On June 27, 2023, Governor DeSantis signed CS/HB 1301 into law. This new legislation creates a rebuttable presumption that equal time-sharing is in the best interest of a child. This is a major victory for many fathers throughout the state who currently have divorce and paternity matters pending.
Specifically, § 61.13(2)(c)(1), Fla. Stat., is amended, in part, as follows:
“It is the public policy of this state that each minor child has frequent and continuing contact with both parents after the parents separate or the marriage of the parties is dissolved and to encourage parents to share the rights and responsibilities, and joys, of childrearing. Unless otherwise provided in this section or agreed to by the parties there is a rebuttable presumption that equal time-sharing of a minor child is in the best interests of the minor child. To rebut this presumption, a party must prove by a preponderance of the evidence that equal time-sharing is not in the best interest of the child”

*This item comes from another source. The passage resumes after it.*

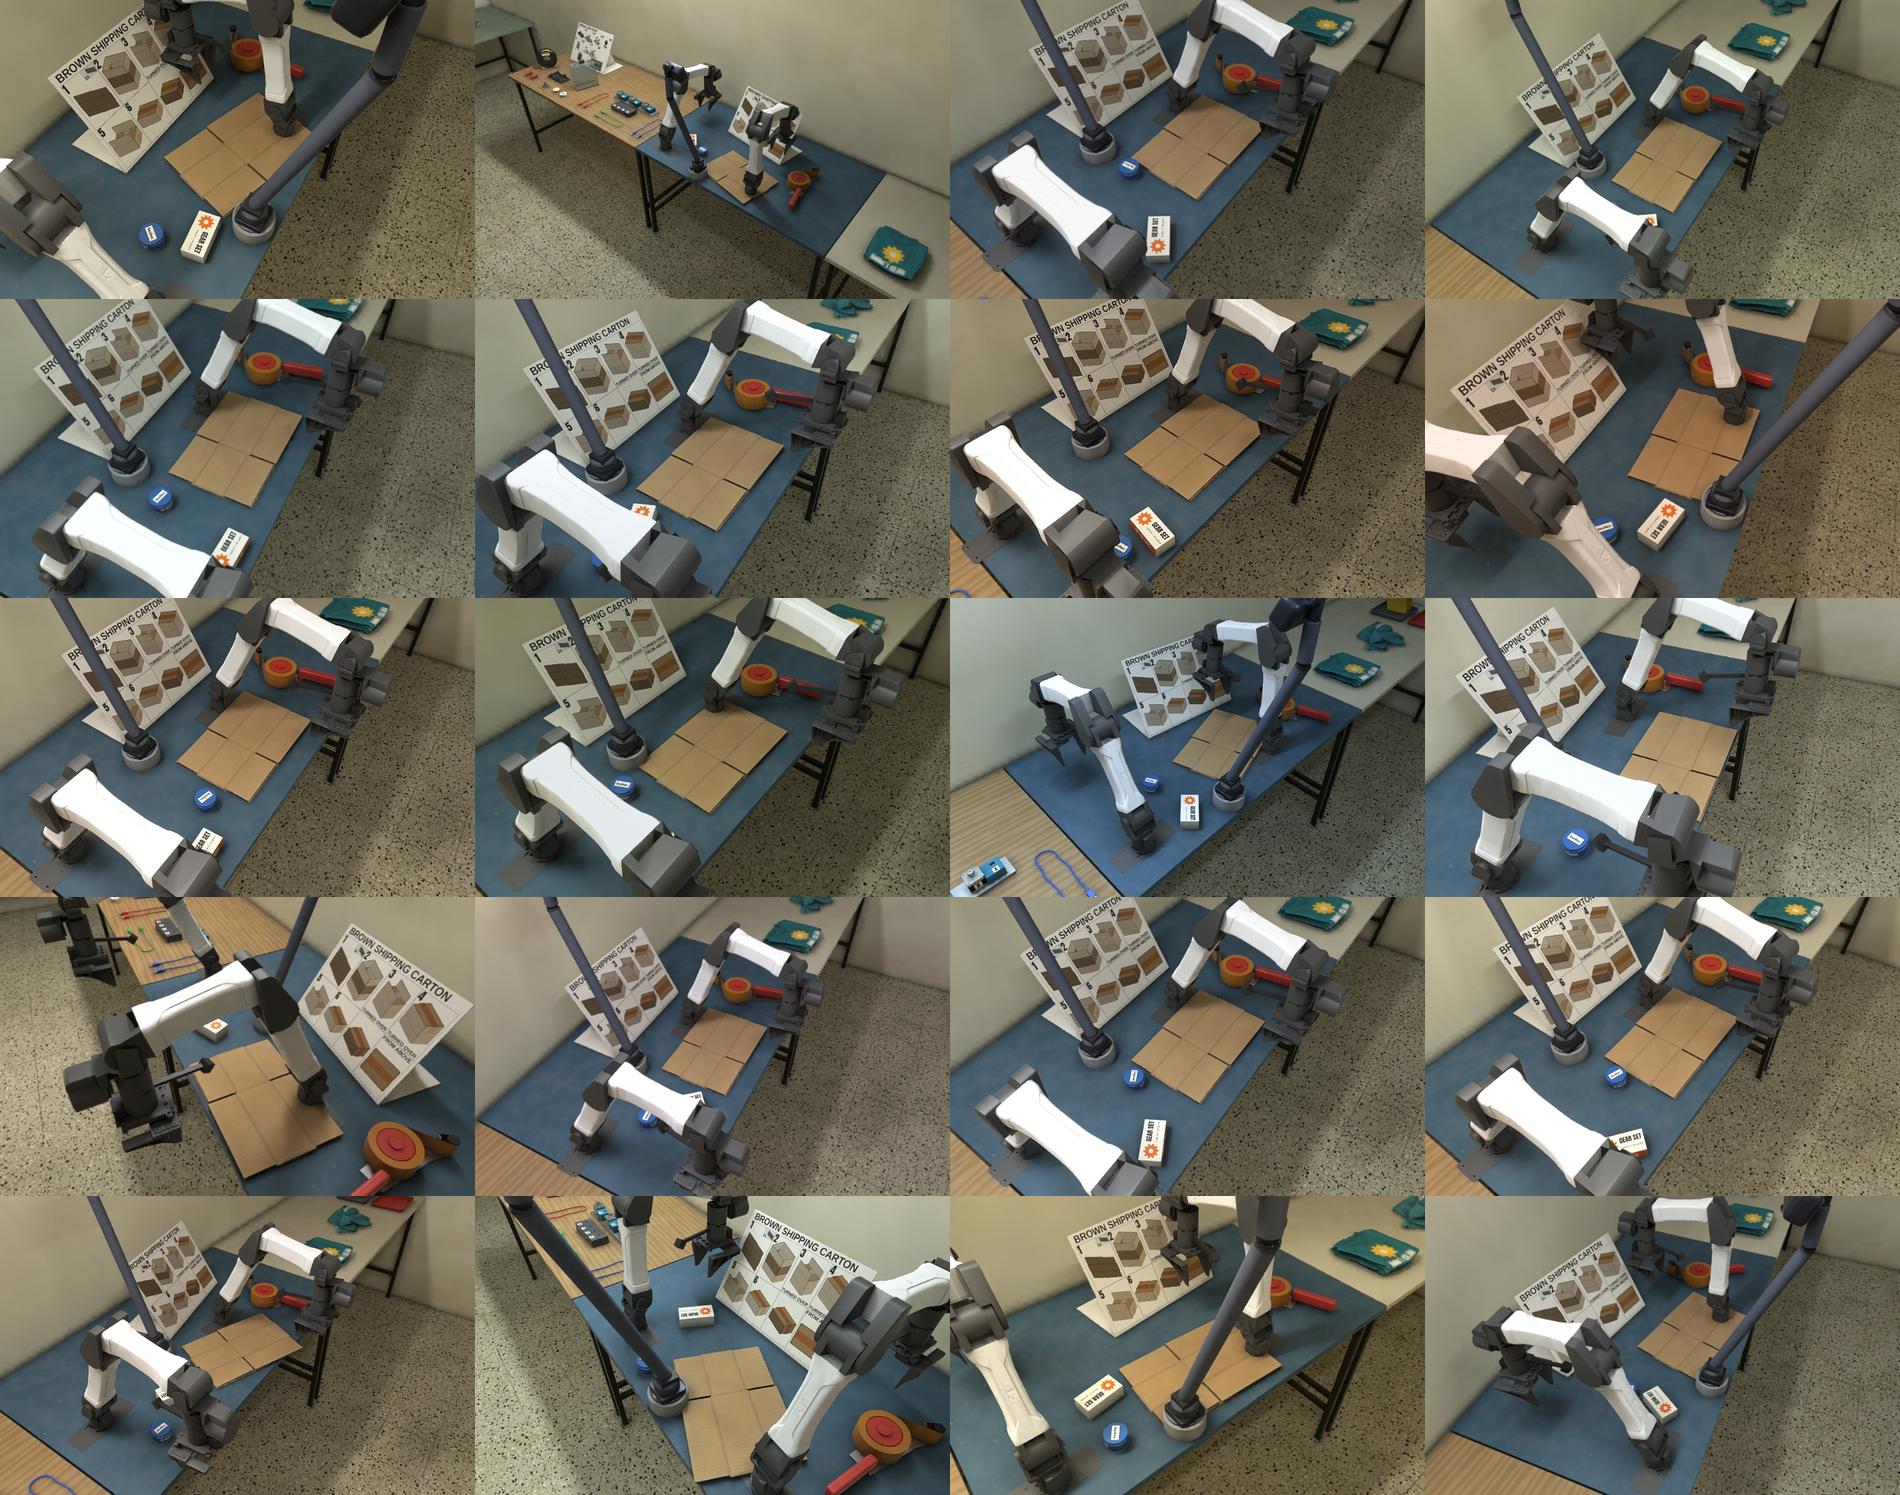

Also, pursuant to § 61.13(2)(c)(3), Fla. Stat., parents who have a time-sharing arrangement while living more than fifty (50) miles a part from one another, and if one of the parents now moves to within fifty (50) miles of the other parent, will be able to petition the court to modify the time-sharing arrangement where it will automatically be deemed a substantial change in circumstances as a matter of law.
Prior to the enactment of this legislation, there has always been a presumption of shared parental responsibility but not equal time-sharing between parents. Now, both parents enter court on equal footing and are entitled to equal time sharing with their child(ren) in addition to the presumption of shared responsibility
This legislation takes effect on July 1, 2023.